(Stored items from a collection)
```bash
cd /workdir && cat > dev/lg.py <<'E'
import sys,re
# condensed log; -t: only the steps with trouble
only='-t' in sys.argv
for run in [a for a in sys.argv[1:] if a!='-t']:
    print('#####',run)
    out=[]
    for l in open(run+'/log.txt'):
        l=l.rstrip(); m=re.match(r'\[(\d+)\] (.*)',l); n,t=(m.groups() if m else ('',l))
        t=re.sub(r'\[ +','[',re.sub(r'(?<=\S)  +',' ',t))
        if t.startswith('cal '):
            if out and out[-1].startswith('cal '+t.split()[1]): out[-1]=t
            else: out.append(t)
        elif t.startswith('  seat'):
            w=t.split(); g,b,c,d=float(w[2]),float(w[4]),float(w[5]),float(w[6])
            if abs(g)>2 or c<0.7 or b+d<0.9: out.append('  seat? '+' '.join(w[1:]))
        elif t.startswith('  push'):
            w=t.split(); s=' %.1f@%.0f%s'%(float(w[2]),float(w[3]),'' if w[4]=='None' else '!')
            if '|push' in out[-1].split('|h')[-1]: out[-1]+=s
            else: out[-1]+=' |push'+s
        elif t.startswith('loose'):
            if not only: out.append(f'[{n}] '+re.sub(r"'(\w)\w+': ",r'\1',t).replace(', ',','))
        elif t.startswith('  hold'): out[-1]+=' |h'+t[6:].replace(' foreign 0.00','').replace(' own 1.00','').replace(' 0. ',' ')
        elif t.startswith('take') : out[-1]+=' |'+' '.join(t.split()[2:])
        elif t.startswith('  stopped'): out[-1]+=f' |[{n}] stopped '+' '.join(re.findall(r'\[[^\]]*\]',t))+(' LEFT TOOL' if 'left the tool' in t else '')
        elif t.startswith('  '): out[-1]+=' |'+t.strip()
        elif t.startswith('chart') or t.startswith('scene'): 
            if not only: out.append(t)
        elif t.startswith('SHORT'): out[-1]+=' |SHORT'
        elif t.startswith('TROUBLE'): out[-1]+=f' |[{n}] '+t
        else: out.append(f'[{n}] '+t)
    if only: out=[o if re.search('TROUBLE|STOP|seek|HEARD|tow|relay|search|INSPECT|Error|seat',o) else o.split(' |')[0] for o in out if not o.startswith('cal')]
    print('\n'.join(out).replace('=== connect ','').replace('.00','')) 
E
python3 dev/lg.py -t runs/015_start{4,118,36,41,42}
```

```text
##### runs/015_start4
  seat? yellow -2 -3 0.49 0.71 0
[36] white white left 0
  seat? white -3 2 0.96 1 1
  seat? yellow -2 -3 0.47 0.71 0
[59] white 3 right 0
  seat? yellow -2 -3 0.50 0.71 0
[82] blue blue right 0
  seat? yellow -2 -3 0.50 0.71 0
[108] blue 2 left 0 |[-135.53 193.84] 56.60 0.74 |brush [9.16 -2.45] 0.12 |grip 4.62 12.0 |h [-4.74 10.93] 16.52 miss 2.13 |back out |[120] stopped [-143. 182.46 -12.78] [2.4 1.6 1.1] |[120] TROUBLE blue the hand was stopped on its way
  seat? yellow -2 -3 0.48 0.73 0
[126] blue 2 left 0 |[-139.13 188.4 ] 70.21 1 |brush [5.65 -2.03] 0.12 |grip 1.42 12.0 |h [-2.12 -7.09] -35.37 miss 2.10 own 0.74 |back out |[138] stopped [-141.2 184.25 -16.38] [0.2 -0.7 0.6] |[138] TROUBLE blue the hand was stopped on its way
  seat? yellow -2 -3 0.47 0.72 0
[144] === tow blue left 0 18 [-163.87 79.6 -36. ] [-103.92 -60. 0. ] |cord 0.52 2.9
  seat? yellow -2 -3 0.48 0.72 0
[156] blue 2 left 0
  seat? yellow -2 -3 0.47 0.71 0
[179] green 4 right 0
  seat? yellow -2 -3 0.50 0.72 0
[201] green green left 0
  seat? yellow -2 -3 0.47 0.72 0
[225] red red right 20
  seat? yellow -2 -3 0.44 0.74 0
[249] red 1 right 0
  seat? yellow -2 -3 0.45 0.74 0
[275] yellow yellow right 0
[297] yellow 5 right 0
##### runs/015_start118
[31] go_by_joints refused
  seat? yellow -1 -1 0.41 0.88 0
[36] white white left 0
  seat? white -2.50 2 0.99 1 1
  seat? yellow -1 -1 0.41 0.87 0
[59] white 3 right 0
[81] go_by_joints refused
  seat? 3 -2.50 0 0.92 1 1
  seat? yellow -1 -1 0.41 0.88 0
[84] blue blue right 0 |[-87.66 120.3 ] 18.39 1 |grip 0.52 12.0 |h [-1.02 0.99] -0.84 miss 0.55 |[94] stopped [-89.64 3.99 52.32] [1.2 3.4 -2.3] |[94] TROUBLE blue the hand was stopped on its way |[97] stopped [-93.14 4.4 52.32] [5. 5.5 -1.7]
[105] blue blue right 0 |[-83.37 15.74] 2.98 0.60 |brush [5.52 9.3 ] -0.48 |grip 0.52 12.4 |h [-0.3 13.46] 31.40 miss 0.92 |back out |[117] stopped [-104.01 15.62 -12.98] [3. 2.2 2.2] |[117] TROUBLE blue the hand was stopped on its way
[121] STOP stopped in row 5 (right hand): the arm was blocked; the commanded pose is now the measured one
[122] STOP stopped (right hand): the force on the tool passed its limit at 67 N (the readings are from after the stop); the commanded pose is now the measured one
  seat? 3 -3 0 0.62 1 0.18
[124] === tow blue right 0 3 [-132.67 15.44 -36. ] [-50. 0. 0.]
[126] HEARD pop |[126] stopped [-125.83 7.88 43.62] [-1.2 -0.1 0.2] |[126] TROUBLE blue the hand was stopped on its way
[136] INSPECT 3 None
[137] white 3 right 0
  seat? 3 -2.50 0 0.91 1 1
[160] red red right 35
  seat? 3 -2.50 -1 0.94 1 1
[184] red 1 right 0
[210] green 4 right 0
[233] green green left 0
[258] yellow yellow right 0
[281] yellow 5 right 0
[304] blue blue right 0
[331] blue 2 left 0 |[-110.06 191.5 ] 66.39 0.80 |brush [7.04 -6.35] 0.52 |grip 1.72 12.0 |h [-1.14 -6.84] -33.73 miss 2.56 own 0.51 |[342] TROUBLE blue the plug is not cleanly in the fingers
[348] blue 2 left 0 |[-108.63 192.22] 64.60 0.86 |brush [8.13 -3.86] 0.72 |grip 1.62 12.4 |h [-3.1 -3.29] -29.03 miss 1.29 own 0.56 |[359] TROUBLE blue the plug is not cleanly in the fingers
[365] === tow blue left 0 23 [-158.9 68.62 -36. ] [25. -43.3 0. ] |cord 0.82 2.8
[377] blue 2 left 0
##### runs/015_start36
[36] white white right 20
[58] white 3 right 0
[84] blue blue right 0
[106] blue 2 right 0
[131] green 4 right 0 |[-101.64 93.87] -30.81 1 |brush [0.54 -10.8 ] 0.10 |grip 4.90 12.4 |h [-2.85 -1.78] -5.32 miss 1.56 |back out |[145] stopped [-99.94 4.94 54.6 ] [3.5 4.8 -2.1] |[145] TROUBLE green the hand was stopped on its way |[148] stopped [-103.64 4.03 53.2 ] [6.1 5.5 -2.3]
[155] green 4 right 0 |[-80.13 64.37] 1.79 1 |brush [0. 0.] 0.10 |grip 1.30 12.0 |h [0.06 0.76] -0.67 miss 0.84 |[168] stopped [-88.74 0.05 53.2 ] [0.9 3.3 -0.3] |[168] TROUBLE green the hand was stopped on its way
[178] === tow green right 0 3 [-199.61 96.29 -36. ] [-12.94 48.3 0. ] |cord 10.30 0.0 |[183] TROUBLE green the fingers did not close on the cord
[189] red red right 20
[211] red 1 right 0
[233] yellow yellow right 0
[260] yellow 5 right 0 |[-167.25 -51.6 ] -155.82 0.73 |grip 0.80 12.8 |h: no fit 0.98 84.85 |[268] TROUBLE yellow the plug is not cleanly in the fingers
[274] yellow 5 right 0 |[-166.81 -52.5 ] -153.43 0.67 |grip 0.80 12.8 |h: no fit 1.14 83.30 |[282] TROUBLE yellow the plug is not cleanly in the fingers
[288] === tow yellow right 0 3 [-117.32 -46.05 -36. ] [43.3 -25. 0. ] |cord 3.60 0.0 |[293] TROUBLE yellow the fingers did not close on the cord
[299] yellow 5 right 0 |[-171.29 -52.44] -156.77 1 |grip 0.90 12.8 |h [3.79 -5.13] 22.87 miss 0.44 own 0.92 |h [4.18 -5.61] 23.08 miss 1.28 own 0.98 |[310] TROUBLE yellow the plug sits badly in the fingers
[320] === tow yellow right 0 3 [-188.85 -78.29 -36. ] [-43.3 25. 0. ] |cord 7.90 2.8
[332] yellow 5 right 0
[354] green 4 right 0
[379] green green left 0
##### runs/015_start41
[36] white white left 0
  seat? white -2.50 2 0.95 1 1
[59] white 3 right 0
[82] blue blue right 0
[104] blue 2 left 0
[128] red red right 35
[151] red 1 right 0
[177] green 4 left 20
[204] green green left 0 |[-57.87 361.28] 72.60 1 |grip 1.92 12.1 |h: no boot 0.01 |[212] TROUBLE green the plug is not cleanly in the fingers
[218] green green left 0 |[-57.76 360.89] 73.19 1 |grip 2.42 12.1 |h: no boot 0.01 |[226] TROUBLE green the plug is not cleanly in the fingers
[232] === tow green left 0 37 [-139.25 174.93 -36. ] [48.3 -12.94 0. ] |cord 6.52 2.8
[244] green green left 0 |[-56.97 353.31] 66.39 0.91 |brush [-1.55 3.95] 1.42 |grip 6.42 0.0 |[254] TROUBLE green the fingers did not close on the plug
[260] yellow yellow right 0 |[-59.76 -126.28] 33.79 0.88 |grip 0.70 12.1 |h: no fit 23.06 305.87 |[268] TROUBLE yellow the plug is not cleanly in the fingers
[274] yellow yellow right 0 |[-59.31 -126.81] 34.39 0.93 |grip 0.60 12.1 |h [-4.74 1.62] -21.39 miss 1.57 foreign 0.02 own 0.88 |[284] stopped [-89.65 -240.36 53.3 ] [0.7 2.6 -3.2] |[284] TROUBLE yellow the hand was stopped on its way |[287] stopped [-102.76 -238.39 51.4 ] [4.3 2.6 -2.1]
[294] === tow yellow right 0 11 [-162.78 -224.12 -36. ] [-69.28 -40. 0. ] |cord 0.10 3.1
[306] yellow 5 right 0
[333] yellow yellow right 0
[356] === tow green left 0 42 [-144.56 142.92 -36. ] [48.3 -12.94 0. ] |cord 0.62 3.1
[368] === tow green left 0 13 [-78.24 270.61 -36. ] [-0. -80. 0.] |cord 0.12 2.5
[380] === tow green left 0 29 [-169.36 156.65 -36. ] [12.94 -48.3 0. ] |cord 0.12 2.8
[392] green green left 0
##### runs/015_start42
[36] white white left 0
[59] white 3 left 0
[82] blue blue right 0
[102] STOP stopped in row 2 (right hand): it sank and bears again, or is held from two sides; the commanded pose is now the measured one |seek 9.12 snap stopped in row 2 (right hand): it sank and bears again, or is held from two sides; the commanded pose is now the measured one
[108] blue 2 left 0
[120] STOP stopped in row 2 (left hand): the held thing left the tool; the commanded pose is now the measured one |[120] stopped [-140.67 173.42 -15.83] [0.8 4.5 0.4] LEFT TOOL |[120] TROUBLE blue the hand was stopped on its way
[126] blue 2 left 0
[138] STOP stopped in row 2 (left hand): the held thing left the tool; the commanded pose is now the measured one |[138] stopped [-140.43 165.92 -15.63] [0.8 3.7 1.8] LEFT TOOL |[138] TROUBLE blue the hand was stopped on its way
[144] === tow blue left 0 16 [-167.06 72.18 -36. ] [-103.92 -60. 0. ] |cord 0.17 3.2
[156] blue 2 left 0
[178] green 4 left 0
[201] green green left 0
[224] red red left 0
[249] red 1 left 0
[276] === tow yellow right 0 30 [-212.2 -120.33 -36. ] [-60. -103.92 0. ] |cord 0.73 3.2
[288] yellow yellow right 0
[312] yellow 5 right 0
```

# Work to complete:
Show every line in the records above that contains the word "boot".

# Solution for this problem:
[204] green green left 0 |[-57.87 361.28] 72.60 1 |grip 1.92 12.1 |h: no boot 0.01 |[212] TROUBLE green the plug is not cleanly in the fingers
[218] green green left 0 |[-57.76 360.89] 73.19 1 |grip 2.42 12.1 |h: no boot 0.01 |[226] TROUBLE green the plug is not cleanly in the fingers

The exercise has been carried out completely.